Chegados à última casa giramos nos calcanhares. O Samurai já ali não está. Mas a rua está mais vida, com as vozes daqueles que entretanto sairam para a rua para cumprimentar um novo dia. Notamos as escadas que mais tarde nos conduzirão ao porto. Medimos o tempo e concluímos que será suficiente para caminhar até ao final da ilha e regressar ao porto antes do barco fazer a sua passagem. É preciso é ir com passo certo de determinado, e depois de passar por um velho moinho prossigo sozinho. Cruzo-me com um casal de anciões, vindos de uma inspecção à terra de vinhas ali defronte. E ando, pela paisagem agreste e desolada, até avistar ao fundo uma estrutura branca, que logo depois ganha contornos de edíficio religioso. E quando chego, estou onde a terra acaba e ali, um convento, deixado para trás, apesar de bem conservado. Exploro os páteos e as vias à pressa, antes de iniciar o caminho de volta. Em acelarado. Chegado a Manolas, inicio a descida, os tais degraus, que naquele dia estão a ser reparados. Burros carregam os materiais, da mesma forma que na aldeia são usados para transportar os lixos.

Quando venho a meio da descida penso na sorte que tenho de não estar a acedender, porque o calor faz-se sentir, apesar de não estarmos sequer a meio de Maio. O porto é um pequeno caos, não porque uma multidão por lá se movimente, mas porque as estruturas se ergueram sem uma ordem aparente. Há um moinho recuperado que tem anexo um restaurante, e mais dois restaurantes, abrigos de pescadores, um pontão com outro Suzuki Samurai apesar de para o porto não haver acesso para veículos. E de novo aquela água limpída do Mediterrâneo.

No barco vinhamos apenas nós, até chegar ao segundo cais de Thirassia onde um pequeno grupo de gregos embarcou. Chegados a Oia, a subida, desta vez pela estrada que vai à volta, que de degraus para o dia já bastava. Caminhámos por partes que ainda não tinhamos explorado, na secção que se extende em direcção a Thira. O calor era brutal. O branco das casas, omnipresente, reflectia toda aquela luz de forma cruel. Era tempo de recuperar forças no nosso restaurante do coração. Desta feita pedi uma “sandwich”, que se revelou uma baguete tostada, aberta ao meio. Numa das faces, pedaços de carne de porco, e noutra, gomos de batata assada em formo, pedaços de tomate fresco e outras iguarias, tudo regado com um fio de azeite e ervas aromáticas.

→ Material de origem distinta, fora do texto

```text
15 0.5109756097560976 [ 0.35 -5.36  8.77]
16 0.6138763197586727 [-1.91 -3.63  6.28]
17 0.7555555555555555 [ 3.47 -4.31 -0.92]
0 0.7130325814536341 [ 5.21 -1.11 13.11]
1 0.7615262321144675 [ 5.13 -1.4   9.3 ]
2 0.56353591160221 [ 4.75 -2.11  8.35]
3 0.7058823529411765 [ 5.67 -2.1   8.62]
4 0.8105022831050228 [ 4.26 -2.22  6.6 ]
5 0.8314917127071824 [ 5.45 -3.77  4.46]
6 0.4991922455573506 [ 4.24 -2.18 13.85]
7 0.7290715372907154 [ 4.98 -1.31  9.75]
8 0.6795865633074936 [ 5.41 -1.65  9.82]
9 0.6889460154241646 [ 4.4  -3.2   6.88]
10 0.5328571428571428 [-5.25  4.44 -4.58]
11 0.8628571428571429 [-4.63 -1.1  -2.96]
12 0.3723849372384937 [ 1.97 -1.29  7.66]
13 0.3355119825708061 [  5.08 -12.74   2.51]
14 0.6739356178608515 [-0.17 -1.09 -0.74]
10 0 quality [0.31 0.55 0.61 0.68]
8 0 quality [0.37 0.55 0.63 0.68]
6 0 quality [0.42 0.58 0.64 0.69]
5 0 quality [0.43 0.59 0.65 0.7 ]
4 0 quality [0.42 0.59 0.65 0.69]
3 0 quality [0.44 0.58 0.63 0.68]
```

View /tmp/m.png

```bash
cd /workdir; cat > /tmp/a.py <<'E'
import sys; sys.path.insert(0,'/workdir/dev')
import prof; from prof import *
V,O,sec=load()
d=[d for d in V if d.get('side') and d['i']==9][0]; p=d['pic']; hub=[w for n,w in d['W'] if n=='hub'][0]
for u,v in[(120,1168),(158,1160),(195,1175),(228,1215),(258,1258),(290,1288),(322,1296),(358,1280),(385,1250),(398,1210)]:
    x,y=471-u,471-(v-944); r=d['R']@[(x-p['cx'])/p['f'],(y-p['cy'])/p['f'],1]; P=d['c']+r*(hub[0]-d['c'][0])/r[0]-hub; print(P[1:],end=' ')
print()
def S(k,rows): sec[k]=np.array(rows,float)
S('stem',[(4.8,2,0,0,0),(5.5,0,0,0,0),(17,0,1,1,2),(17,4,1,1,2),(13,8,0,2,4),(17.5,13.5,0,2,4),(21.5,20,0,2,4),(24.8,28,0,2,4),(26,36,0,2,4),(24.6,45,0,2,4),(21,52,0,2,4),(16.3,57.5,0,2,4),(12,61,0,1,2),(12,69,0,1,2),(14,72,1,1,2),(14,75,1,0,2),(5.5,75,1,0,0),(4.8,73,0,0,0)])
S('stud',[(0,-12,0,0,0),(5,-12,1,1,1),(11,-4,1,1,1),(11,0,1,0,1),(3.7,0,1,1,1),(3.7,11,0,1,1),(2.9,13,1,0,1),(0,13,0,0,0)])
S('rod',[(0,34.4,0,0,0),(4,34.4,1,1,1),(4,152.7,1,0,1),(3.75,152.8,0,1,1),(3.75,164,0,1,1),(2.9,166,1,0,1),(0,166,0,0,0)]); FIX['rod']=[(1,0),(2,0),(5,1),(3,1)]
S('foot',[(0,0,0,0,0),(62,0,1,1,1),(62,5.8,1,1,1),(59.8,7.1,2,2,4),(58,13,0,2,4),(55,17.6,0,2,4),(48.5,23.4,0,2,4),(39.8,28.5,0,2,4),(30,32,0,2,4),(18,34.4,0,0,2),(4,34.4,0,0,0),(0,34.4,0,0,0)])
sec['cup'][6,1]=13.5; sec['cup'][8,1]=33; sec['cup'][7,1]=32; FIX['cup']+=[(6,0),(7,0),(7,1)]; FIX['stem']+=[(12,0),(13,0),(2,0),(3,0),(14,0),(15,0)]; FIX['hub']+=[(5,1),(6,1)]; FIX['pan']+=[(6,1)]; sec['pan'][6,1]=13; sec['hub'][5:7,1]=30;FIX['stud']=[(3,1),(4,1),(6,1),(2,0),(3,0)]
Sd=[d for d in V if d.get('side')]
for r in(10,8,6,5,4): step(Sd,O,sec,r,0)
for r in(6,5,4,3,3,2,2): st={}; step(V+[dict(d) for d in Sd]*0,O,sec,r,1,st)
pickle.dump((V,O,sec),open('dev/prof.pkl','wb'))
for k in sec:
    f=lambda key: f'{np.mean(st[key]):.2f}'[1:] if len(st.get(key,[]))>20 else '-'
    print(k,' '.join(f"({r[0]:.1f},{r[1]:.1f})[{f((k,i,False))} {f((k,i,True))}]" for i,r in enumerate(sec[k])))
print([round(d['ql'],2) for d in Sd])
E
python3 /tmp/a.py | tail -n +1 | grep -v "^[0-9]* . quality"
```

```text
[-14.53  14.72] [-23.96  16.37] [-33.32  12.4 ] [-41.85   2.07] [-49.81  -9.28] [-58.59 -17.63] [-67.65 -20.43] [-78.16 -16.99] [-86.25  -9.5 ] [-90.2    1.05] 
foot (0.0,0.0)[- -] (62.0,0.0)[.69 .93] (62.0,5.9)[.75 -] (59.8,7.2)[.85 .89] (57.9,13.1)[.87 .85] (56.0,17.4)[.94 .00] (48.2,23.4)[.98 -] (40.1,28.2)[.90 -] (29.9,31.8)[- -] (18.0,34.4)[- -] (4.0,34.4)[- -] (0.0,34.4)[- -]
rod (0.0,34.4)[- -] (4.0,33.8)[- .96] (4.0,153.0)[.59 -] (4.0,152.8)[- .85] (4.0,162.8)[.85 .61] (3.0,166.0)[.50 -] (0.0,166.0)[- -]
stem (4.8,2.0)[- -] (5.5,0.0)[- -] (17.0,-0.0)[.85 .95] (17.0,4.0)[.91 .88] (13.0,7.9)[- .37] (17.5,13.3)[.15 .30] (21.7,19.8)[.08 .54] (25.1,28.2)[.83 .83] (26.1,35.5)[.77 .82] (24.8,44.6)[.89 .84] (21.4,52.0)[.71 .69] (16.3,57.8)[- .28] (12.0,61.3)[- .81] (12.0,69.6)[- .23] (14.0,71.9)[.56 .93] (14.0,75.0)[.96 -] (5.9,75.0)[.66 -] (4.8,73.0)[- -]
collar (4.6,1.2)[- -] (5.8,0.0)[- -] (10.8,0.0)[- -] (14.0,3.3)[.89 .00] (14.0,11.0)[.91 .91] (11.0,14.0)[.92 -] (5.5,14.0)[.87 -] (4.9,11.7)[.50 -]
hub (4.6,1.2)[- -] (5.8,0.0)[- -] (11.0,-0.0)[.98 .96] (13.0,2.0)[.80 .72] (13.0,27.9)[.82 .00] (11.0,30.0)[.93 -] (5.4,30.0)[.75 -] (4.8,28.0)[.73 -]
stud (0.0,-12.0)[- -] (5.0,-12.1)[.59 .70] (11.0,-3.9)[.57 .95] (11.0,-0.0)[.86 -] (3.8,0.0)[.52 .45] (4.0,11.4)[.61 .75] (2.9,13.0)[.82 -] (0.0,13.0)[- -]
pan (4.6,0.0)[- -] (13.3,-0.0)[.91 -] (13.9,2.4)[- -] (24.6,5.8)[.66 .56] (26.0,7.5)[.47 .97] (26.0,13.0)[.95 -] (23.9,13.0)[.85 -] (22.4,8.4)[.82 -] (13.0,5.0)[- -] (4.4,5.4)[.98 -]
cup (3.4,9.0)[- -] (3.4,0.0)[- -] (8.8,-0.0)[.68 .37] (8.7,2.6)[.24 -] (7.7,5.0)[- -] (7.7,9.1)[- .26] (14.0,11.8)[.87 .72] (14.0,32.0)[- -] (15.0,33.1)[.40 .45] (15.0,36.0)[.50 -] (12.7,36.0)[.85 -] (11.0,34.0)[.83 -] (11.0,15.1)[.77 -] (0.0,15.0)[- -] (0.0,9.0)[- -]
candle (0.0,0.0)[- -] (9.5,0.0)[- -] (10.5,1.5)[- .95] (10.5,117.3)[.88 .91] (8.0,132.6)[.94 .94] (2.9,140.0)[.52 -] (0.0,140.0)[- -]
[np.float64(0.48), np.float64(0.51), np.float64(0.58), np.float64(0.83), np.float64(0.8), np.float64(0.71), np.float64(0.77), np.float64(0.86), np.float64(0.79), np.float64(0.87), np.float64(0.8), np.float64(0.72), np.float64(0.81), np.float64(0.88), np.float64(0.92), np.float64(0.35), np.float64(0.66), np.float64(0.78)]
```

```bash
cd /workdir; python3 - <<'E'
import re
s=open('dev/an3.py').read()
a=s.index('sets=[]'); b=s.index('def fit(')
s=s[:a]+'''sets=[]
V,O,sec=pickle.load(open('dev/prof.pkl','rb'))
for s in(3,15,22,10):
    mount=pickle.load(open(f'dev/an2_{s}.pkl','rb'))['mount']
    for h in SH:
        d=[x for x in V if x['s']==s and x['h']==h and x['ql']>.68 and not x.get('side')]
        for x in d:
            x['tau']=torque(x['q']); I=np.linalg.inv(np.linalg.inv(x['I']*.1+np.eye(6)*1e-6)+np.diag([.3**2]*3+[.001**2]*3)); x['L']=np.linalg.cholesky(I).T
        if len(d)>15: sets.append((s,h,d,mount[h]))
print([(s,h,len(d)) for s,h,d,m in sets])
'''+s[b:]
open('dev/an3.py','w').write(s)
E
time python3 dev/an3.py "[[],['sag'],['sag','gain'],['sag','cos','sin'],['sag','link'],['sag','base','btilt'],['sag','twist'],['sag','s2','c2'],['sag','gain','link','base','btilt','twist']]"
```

A tarde ainda ia a meio, mas tanta actividade tinha cansado. Ansiava por regressar ao pequeno hotel de Thira, mas a tarefa não seria simples: na praça dos autocarros houve que esperar a bem esperar e quando finalmente um apareceu, cerca de uma hora mais tarde, a multidão de rudes turistas americanos, com a incivilidade que lhe é característica, correu desordenamente, como uma manada de gado, e encheu o espaço disponível. O motorista teve que fechar as portas, anunciando que dentro de cinco minutos outro se apresentaria. Pensei que fosse conversa fiada, mas aconteceu mesmo, e desta vez gozei de uma viagem tranquila até Thira.

Depois, foi descansar, tomar um duche, apreciar a calmaria daquele quarto de porta aberta para o páteo de onde se via o mar ao fundo e a brisa acariciava a pela. Acho que dormi. Não muito, talvez uma hora. E então saímos para ver o pôr-do-sol, para esticar um pouco as pernas antes de nos recolhermos à área comum do Popi, onde todos os serões fizemos uso da Internet.